Eleanor Medhurst, Yarwood Grant winner 2020

By Eleanor Medhurst, MA History of Design and Material Culture, University of Brighton

Billboard Bodies: Dyke Theory and the Lesbian T-shirt

I applied for the Yarwood Grant to assist in the research for my MA dissertation ‘Billboard Bodies: Dyke Theory and the Lesbian T-shirt.’ Throughout my studies, I have consistently researched lesbian fashion history in various forms, and I took my recently submitted dissertation as a chance to further this research. By focusing on the lesbian t-shirt – that is to say, t-shirts worn by lesbian activists with lesbian slogans printed on them – I was focusing on the way that lesbians have made themselves visible by the clothes they wear. I explored the personal, cultural and political meanings that occur when clothing, activism and lesbian existence meet.
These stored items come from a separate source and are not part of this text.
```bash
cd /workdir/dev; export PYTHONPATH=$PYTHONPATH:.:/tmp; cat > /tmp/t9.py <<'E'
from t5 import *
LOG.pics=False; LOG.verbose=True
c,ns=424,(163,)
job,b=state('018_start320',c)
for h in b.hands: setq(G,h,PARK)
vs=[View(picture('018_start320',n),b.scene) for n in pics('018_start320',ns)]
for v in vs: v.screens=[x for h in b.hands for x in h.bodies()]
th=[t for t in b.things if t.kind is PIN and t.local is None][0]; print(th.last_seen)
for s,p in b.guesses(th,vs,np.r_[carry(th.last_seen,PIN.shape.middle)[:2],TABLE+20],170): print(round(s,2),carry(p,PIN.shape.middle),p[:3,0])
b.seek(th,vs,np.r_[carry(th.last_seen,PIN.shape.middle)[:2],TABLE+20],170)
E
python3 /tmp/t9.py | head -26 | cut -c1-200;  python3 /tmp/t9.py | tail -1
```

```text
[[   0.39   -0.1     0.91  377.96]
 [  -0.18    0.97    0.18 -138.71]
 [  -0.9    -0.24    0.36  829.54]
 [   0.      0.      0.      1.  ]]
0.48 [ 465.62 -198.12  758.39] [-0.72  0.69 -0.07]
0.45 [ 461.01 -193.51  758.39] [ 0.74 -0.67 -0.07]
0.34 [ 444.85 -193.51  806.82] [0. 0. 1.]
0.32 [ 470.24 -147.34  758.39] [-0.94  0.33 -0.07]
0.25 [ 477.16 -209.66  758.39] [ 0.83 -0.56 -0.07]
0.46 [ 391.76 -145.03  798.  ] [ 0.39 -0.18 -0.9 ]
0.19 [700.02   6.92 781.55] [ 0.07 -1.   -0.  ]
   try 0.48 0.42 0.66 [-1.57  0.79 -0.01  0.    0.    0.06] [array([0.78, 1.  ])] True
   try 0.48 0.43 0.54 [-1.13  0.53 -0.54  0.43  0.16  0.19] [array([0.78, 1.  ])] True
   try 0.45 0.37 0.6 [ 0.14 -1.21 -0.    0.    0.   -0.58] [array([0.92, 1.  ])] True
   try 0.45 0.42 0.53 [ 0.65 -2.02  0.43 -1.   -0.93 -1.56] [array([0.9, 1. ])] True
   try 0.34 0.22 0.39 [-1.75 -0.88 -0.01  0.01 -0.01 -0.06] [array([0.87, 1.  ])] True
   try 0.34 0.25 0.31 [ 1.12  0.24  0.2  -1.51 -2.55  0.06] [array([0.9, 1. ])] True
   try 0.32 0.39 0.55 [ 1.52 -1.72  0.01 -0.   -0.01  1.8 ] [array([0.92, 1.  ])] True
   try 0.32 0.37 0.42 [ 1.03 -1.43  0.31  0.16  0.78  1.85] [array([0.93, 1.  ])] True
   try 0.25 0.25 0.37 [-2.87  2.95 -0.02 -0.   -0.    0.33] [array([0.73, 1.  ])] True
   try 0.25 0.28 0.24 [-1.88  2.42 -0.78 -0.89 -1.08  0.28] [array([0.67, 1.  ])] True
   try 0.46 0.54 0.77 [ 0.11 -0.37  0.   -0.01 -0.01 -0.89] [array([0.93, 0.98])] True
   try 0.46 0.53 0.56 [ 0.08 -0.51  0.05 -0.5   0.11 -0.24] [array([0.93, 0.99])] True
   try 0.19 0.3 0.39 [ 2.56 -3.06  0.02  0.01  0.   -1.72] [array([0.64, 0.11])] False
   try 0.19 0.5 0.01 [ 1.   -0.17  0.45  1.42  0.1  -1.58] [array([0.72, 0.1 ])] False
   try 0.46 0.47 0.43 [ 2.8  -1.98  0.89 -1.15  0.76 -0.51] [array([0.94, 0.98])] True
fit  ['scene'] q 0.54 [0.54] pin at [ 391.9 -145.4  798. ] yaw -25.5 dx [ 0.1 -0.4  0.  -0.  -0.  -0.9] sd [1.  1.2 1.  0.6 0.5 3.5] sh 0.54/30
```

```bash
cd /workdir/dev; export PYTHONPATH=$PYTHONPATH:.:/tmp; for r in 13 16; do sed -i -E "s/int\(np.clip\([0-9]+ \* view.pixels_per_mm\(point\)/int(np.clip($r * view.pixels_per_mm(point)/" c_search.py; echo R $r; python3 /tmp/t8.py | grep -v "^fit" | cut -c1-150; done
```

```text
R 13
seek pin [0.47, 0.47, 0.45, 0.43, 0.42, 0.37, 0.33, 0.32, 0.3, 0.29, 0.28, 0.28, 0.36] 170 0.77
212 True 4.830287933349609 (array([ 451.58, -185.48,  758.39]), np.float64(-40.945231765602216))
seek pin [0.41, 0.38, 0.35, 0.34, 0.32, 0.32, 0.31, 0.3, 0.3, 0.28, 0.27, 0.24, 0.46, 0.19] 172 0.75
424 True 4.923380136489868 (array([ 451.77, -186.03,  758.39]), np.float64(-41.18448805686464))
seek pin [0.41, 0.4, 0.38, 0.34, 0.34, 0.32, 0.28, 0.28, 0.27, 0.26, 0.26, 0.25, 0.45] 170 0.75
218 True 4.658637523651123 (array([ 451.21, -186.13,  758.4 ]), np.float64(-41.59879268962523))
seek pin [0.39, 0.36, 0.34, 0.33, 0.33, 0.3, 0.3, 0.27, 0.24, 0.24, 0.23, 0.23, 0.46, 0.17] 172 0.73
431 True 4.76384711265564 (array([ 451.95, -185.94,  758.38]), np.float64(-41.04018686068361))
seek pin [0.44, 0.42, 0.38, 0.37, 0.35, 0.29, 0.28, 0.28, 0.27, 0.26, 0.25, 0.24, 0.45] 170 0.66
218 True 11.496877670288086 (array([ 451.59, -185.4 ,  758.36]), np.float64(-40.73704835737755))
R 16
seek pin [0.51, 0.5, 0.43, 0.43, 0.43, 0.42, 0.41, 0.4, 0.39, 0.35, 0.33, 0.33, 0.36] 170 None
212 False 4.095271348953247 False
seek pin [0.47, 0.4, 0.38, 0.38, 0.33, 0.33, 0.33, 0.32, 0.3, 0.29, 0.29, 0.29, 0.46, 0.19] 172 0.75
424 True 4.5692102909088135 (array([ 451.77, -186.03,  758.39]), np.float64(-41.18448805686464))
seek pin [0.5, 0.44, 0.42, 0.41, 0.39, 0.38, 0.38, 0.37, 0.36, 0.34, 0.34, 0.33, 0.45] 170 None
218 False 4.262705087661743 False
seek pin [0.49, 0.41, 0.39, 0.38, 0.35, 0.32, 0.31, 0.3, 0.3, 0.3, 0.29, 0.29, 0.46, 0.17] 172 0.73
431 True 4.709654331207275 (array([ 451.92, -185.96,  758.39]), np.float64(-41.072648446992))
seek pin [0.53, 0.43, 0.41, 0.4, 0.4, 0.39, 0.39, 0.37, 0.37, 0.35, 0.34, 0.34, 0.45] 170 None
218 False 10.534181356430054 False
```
To analyse lesbian t-shirts I needed to look at some t-shirts themselves. My first port of call was the online archive Wearing Gay History, which was helpful to me in that I could access photographs of t-shirts in archives around the world. However, while I was happy to analyse these t-shirts semiotically, I was also keen to study them as material objects. Because of this, I planned to visit archives within the UK and look at the lesbian t-shirts that they housed with my own eyes. This is why I applied for the Yarwood Grant; it would allow me financial assistance in my plans to visit the Bishopsgate Institute in London and the Lesbian Archive at the Glasgow Women’s Library.

2020 has been, however, not what anyone expected. While archives began gradually opening to researchers again as I neared my dissertation deadline, by that point I had already written almost the entire thing without the hands-on research that I had planned to do. Because of this, my case studies were all from online sources. I did find that there were ways in which I was still able to analyse these materially. There was a photograph of one t-shirt in particular, which was painted by hand by a lesbian artist, Boudykke. I analysed it as a hand-crafted object – something that exists as not just visual, but as something that was touched, changed and worn, existing within the history of craft and lesbian realities. It remained partially a mystery to me, though, as I only had one photograph of it. This is why visiting archives and t-shirts in person is still research that needs to be done, even if my dissertation did take a slightly different turn.

Throughout the research and writing of ‘Billboard Bodies’ my feeling that lesbian fashion history needed a space of its own only grew stronger. When I discovered that I had won the Yarwood Grant my confidence in the research that I was doing and that I planned to do increased. Because of this, my dissertation submission is not the end of my relationship with lesbian t-shirts. I still intend to use the grant to undertake my planned research trips, but when it is safe and possible to do so. As I have now finished my MA, I will use the research I do on these trips, combined with the research I have already done, to write a submission for a journal. I have also started a lesbian fashion history blog, www.dressingdykes.com, where I would love to share further research online.